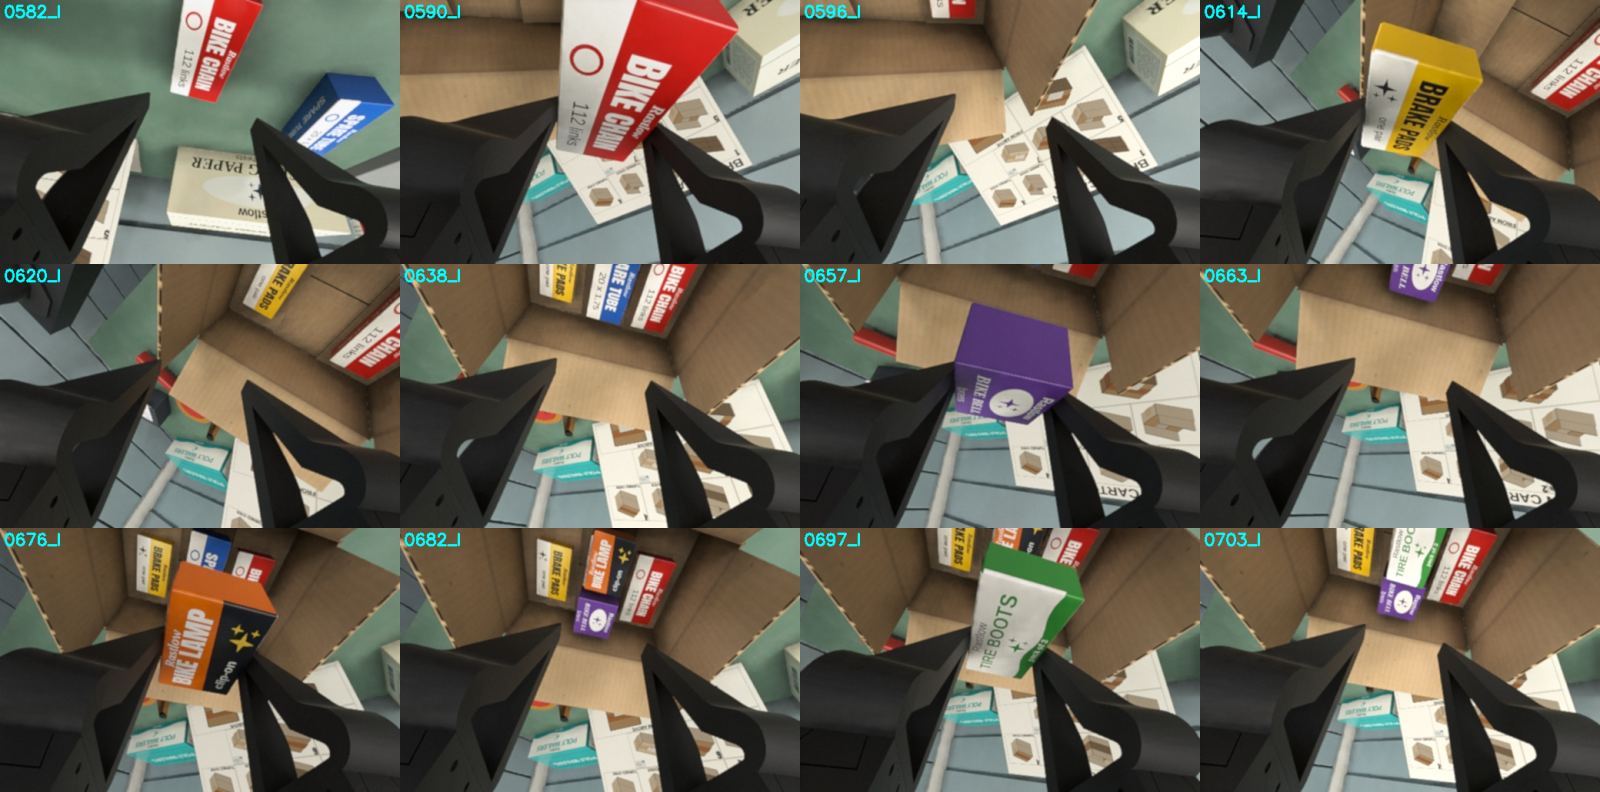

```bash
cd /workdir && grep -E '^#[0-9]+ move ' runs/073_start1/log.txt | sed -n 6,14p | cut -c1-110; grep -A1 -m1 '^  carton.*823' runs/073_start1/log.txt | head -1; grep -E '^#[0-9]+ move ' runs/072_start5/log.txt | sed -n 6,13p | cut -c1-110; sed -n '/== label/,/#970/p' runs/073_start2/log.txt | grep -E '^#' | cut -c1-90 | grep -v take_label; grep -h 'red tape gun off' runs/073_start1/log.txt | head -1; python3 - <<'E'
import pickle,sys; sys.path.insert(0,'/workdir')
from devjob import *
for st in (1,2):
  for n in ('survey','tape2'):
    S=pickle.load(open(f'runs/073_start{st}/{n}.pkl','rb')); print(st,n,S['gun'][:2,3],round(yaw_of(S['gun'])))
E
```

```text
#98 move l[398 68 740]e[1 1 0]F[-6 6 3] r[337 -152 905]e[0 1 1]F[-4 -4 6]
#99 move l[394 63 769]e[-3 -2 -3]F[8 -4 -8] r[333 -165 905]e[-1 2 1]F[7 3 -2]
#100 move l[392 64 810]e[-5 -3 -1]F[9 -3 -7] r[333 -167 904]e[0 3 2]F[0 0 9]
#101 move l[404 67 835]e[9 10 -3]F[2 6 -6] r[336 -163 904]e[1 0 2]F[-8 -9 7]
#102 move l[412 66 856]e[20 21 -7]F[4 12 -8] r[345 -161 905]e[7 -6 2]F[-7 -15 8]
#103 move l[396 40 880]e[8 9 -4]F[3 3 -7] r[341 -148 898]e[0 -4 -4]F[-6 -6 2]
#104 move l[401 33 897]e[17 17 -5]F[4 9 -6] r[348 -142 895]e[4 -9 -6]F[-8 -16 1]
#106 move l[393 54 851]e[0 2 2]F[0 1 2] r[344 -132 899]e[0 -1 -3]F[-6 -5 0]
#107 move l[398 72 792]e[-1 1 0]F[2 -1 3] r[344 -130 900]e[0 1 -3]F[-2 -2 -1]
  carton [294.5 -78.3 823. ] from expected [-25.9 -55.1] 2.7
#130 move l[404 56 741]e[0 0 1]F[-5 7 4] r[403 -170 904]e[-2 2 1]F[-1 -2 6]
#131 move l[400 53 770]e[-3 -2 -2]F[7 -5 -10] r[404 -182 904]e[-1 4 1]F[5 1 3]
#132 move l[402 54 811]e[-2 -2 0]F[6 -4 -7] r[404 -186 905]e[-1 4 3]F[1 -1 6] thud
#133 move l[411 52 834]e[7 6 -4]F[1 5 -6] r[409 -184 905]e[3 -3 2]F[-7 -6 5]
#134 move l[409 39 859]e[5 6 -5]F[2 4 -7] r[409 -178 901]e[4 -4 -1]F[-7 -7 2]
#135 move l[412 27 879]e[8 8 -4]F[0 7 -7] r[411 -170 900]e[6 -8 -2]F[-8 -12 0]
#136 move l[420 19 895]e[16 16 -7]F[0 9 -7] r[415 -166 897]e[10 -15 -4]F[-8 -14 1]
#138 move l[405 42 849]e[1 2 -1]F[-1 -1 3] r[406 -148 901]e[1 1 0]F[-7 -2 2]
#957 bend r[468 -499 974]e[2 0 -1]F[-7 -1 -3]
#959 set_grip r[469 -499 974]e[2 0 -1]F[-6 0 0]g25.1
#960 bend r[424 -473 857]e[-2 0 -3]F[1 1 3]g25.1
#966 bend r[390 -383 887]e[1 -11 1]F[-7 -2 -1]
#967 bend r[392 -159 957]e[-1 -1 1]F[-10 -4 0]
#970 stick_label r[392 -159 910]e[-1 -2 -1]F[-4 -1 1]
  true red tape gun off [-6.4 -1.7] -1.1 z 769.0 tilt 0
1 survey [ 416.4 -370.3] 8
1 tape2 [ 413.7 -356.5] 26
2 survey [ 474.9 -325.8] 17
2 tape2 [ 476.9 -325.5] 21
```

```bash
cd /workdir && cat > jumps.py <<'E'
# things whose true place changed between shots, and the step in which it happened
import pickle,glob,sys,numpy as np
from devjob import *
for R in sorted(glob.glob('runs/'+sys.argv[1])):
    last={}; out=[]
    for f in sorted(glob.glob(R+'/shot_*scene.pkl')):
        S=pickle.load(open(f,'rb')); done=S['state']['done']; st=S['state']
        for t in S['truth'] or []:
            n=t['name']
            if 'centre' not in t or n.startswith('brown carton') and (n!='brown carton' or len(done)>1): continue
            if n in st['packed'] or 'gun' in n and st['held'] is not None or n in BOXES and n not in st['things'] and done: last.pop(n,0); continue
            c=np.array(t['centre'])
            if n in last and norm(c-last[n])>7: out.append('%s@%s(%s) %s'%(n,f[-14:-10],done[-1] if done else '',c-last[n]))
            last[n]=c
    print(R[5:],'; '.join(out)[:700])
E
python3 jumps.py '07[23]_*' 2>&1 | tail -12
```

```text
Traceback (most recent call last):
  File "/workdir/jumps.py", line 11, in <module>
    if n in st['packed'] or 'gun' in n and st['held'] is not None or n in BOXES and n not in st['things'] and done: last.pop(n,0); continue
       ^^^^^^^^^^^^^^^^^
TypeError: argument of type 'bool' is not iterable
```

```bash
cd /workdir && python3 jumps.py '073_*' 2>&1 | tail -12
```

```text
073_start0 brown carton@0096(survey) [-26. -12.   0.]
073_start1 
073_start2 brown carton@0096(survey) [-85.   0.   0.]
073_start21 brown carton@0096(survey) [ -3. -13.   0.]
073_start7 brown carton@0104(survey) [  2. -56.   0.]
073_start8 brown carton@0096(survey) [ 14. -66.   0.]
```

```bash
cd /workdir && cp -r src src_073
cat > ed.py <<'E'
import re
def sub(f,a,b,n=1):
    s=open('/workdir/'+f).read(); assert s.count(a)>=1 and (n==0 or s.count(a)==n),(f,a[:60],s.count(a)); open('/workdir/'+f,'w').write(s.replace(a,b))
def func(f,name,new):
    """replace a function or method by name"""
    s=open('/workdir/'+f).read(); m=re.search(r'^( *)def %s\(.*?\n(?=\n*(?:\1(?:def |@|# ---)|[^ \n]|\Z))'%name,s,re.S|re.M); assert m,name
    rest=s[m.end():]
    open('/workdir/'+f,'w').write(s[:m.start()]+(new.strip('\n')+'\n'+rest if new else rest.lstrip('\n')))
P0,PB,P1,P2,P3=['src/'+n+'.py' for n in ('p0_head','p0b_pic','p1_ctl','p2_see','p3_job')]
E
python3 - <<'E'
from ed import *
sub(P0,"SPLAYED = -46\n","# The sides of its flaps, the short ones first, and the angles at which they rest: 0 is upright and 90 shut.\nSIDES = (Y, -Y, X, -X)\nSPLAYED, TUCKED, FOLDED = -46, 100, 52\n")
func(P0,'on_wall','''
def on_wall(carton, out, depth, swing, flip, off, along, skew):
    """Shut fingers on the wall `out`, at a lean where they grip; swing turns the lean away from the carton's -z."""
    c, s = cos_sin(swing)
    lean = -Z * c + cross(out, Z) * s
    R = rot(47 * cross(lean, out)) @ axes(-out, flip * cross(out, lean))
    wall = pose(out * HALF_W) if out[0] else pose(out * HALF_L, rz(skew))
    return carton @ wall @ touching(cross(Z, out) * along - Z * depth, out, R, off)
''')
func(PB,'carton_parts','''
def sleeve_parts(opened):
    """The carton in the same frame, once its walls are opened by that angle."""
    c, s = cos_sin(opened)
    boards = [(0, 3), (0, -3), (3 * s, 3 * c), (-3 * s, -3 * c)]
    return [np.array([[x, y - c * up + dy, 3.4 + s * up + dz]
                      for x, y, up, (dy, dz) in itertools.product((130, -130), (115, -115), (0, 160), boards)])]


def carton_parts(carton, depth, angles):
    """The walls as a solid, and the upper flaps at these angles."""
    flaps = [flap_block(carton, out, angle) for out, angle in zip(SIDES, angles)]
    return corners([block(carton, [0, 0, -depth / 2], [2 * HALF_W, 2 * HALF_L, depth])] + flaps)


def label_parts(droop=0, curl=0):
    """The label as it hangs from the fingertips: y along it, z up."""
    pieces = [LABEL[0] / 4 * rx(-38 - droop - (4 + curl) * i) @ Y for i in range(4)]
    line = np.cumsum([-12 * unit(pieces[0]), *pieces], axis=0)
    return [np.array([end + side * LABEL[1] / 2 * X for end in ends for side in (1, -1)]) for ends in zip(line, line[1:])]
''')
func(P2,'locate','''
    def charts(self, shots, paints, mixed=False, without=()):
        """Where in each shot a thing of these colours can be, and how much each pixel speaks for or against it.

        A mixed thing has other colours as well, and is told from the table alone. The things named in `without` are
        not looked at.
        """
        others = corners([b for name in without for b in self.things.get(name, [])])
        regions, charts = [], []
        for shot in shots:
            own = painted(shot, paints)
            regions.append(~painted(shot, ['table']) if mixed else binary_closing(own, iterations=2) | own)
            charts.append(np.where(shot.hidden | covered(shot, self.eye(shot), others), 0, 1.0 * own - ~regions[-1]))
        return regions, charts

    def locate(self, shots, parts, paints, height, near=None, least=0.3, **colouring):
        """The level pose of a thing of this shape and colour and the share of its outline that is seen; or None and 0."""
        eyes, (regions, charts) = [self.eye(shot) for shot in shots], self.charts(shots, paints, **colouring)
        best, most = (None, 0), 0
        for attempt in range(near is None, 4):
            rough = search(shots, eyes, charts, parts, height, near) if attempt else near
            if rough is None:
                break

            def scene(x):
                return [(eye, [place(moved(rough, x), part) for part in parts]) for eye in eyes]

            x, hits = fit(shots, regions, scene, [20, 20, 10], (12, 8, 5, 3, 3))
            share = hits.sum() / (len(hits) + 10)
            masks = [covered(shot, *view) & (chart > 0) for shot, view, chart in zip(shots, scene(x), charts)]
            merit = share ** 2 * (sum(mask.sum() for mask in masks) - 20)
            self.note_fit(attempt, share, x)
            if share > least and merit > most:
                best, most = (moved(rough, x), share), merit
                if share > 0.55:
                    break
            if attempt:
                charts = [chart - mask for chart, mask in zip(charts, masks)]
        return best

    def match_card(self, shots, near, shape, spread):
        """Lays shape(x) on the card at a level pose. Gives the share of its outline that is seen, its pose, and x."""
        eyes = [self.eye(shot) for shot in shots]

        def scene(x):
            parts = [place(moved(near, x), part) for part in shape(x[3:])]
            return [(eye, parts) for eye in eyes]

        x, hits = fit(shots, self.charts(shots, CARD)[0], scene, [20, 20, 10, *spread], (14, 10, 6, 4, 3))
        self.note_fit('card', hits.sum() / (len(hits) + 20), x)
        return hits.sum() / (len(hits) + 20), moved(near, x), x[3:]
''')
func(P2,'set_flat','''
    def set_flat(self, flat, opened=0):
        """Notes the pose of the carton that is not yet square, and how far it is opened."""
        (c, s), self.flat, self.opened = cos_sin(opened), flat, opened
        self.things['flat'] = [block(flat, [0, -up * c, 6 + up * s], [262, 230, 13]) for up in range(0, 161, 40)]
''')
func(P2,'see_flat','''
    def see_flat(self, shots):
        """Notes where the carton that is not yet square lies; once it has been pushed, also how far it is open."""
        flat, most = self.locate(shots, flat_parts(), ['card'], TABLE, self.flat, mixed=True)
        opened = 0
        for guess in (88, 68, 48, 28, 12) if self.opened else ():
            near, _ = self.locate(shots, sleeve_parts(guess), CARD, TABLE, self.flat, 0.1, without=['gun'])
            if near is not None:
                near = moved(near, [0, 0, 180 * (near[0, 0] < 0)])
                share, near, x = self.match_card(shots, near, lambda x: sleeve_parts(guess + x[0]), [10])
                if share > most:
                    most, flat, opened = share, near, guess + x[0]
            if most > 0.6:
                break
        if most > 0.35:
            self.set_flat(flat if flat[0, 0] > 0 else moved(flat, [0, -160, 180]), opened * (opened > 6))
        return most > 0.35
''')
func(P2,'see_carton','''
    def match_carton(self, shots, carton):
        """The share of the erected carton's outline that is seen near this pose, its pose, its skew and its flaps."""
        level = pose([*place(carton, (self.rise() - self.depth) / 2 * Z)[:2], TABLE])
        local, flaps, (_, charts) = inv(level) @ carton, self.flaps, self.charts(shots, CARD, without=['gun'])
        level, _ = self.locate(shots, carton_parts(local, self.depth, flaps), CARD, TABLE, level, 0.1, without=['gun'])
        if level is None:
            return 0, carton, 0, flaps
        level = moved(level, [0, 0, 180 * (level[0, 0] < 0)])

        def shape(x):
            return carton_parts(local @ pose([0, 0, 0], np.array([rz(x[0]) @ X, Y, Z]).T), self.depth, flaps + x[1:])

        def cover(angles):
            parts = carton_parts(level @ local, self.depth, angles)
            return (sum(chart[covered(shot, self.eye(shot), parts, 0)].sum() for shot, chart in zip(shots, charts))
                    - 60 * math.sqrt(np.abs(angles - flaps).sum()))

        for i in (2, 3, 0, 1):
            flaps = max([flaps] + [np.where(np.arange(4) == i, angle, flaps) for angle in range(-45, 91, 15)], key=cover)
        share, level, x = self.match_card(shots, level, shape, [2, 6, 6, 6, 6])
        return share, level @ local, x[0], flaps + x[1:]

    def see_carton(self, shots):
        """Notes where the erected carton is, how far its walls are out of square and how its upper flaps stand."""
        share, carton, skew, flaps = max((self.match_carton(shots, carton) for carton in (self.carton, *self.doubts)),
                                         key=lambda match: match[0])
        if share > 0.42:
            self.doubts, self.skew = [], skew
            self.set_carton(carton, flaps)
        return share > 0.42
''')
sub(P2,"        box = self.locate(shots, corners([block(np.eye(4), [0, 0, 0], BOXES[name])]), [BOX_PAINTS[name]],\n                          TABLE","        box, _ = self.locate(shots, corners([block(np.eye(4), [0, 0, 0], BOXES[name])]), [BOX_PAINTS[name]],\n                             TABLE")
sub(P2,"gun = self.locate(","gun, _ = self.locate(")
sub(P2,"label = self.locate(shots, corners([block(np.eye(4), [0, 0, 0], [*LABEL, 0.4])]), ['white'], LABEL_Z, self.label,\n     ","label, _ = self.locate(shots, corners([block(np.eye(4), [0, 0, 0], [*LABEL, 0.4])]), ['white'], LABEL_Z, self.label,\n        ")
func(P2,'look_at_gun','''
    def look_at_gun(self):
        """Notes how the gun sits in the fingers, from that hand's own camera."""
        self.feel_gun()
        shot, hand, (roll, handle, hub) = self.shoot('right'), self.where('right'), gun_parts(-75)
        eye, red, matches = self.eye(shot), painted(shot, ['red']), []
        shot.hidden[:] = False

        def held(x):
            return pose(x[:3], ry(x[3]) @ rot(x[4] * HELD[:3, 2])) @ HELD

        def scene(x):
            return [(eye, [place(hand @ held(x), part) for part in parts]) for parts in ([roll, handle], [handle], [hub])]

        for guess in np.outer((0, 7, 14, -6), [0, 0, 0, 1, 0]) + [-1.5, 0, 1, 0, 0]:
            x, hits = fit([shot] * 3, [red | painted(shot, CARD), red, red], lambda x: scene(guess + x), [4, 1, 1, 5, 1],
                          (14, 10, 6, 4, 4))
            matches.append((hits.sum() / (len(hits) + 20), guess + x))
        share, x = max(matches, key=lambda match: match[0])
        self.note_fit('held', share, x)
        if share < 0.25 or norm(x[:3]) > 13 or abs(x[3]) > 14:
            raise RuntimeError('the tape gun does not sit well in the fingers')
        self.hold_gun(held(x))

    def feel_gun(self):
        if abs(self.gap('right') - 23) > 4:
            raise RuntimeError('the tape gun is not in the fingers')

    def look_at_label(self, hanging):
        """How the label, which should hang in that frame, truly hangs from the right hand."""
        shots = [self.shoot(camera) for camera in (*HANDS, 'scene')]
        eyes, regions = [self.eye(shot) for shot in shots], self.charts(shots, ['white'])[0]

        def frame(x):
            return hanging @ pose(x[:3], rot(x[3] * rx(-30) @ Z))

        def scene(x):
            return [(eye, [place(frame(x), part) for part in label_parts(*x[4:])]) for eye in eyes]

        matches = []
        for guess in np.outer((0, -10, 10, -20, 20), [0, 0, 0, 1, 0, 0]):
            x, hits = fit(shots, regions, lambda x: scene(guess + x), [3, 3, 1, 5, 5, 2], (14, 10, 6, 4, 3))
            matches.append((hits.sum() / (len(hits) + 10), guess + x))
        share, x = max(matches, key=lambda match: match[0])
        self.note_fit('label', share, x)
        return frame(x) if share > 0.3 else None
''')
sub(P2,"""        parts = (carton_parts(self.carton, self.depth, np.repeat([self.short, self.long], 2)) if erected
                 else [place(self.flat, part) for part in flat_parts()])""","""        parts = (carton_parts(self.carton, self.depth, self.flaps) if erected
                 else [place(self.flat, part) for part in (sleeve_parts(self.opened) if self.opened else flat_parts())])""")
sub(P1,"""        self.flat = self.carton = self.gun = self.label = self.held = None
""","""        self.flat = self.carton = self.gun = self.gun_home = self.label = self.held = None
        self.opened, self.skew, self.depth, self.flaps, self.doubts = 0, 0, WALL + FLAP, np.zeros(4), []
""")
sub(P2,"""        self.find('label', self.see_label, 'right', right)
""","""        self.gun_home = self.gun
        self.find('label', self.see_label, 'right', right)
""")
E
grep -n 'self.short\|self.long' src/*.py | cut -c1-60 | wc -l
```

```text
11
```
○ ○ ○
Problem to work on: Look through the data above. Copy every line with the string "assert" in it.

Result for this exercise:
    s=open('/workdir/'+f).read(); assert s.count(a)>=1 and (n==0 or s.count(a)==n),(f,a[:60],s.count(a)); open('/workdir/'+f,'w').write(s.replace(a,b))
    s=open('/workdir/'+f).read(); m=re.search(r'^( *)def %s\(.*?\n(?=\n*(?:\1(?:def |@|# ---)|[^ \n]|\Z))'%name,s,re.S|re.M); assert m,name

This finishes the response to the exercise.